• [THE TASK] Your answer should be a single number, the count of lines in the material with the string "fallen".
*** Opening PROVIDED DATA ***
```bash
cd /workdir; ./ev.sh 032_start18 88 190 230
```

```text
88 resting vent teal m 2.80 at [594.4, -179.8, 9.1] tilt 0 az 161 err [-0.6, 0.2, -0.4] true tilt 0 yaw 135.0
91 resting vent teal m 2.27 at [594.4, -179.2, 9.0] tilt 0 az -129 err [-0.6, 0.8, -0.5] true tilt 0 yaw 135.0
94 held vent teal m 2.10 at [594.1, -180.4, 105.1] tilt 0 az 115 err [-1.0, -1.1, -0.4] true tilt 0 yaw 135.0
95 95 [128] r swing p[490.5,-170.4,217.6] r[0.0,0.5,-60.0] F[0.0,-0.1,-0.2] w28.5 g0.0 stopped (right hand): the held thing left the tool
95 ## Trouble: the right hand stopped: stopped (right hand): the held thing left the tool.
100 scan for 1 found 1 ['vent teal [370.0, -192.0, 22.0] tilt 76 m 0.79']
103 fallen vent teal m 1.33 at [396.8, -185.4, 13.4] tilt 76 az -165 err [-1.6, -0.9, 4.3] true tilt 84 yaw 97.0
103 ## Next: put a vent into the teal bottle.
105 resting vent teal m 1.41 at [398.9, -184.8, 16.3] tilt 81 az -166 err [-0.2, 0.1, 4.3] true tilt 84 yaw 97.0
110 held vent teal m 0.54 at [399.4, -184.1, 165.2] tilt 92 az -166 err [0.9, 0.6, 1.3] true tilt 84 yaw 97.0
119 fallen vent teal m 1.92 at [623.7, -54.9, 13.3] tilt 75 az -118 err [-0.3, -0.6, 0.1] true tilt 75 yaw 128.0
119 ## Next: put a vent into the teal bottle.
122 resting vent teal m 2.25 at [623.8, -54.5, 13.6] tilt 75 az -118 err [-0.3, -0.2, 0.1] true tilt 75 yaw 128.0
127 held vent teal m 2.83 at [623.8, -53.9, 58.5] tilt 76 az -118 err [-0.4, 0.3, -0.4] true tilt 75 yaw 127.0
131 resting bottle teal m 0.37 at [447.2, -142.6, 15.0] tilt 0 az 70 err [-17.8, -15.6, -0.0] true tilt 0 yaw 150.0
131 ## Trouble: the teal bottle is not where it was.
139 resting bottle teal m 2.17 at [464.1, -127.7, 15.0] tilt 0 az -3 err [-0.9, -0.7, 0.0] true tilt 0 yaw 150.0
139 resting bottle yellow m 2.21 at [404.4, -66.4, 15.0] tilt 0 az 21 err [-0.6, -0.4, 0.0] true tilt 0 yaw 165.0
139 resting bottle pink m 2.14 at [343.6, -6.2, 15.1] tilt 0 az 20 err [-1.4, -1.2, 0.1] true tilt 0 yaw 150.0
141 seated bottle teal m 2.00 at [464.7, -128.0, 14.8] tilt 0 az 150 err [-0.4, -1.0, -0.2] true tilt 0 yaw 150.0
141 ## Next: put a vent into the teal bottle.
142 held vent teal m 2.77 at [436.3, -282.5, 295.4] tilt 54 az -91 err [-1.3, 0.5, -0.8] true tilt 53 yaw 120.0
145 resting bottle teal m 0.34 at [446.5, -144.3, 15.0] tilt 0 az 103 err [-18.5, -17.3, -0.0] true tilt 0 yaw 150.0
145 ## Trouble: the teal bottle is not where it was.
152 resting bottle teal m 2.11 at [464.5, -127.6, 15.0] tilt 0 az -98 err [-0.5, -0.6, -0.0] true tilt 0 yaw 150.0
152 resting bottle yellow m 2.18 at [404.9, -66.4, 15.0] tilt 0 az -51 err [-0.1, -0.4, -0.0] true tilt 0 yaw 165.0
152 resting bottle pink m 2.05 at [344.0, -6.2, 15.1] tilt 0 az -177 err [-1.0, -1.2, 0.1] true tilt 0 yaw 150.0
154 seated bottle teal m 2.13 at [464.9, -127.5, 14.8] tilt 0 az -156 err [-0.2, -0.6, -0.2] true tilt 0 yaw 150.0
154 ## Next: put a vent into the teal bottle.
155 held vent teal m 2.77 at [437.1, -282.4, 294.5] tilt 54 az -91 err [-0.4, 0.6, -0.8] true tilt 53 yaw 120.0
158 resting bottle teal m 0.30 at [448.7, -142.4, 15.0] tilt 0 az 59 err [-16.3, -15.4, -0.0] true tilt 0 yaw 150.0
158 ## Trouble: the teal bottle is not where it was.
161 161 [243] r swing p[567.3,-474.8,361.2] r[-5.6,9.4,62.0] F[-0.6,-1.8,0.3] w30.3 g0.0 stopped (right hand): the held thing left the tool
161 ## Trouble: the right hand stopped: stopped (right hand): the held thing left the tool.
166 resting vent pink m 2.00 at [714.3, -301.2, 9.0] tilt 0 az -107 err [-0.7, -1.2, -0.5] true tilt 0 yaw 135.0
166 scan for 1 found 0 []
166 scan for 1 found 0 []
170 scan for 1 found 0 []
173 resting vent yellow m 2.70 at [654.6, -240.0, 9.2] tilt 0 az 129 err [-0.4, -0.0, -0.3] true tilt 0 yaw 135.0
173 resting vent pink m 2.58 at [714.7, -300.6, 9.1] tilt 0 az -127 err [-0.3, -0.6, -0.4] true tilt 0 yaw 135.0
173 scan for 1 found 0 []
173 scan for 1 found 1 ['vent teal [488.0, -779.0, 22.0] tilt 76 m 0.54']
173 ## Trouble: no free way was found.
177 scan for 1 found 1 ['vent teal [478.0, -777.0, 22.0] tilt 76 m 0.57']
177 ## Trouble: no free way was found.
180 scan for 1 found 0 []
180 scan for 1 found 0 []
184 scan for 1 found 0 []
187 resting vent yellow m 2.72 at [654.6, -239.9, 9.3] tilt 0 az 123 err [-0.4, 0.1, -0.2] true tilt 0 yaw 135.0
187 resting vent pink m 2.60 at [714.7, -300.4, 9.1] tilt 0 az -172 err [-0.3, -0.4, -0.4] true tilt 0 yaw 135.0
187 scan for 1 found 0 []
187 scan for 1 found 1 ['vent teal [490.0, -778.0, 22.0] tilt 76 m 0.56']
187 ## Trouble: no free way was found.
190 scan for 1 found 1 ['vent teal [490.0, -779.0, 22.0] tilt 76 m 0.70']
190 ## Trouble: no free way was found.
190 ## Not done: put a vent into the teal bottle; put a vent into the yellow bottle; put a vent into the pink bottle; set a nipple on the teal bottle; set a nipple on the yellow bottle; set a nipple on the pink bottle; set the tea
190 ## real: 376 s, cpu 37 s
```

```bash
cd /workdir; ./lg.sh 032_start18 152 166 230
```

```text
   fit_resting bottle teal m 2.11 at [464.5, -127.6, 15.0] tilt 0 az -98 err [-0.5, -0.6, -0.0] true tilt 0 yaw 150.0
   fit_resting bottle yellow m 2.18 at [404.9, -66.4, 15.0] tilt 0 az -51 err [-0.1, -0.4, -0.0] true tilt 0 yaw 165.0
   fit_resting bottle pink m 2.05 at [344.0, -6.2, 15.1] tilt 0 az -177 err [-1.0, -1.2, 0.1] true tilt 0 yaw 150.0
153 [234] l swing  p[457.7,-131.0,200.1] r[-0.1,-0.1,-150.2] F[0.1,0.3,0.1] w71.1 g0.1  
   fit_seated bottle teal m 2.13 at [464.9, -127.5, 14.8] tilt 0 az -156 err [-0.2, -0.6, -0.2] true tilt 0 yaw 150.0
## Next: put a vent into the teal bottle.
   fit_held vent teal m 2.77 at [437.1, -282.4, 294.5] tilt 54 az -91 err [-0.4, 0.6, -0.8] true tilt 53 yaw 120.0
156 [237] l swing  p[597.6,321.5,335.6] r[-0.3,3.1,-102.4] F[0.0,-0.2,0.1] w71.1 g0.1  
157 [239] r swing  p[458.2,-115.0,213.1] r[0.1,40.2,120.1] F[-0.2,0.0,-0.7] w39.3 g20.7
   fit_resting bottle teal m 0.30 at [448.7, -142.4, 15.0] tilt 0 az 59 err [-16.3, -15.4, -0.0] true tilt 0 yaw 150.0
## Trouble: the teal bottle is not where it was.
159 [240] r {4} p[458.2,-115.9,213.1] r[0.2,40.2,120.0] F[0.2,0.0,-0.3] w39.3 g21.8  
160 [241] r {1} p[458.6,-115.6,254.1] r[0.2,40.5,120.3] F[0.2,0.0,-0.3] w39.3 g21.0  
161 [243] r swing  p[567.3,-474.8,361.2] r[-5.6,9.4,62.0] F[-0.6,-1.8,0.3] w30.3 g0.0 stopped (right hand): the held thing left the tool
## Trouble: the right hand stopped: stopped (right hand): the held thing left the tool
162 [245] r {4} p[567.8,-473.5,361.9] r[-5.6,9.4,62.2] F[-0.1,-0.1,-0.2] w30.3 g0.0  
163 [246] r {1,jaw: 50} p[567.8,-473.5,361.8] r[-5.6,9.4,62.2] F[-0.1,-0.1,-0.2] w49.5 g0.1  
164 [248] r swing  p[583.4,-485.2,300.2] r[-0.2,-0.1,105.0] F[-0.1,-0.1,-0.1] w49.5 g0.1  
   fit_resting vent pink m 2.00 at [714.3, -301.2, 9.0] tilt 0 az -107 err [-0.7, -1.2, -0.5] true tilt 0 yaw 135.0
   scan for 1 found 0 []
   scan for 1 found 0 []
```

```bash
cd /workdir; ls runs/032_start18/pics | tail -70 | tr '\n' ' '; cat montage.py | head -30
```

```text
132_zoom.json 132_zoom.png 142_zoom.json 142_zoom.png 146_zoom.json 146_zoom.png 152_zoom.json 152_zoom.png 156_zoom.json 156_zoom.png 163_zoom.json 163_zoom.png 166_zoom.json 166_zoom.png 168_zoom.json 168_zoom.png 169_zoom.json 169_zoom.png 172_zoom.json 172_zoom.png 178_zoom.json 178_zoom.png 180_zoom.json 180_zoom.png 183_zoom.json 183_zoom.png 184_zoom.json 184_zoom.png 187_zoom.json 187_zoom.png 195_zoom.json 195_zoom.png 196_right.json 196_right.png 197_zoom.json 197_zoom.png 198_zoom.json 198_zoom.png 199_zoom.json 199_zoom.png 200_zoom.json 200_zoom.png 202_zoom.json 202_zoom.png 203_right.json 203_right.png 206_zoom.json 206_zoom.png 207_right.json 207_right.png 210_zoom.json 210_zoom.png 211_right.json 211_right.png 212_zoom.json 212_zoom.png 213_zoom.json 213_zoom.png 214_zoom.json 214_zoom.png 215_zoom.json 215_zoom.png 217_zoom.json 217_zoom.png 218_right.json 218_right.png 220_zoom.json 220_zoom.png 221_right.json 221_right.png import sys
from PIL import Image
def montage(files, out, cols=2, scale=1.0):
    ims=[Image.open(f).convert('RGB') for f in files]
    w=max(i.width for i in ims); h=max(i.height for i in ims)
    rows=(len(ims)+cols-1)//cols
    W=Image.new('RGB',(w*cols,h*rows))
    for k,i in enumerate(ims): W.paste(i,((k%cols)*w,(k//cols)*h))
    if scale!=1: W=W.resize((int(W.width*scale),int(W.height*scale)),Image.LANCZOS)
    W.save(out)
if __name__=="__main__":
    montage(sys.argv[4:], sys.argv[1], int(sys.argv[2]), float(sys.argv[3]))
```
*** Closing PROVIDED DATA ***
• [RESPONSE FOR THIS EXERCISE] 2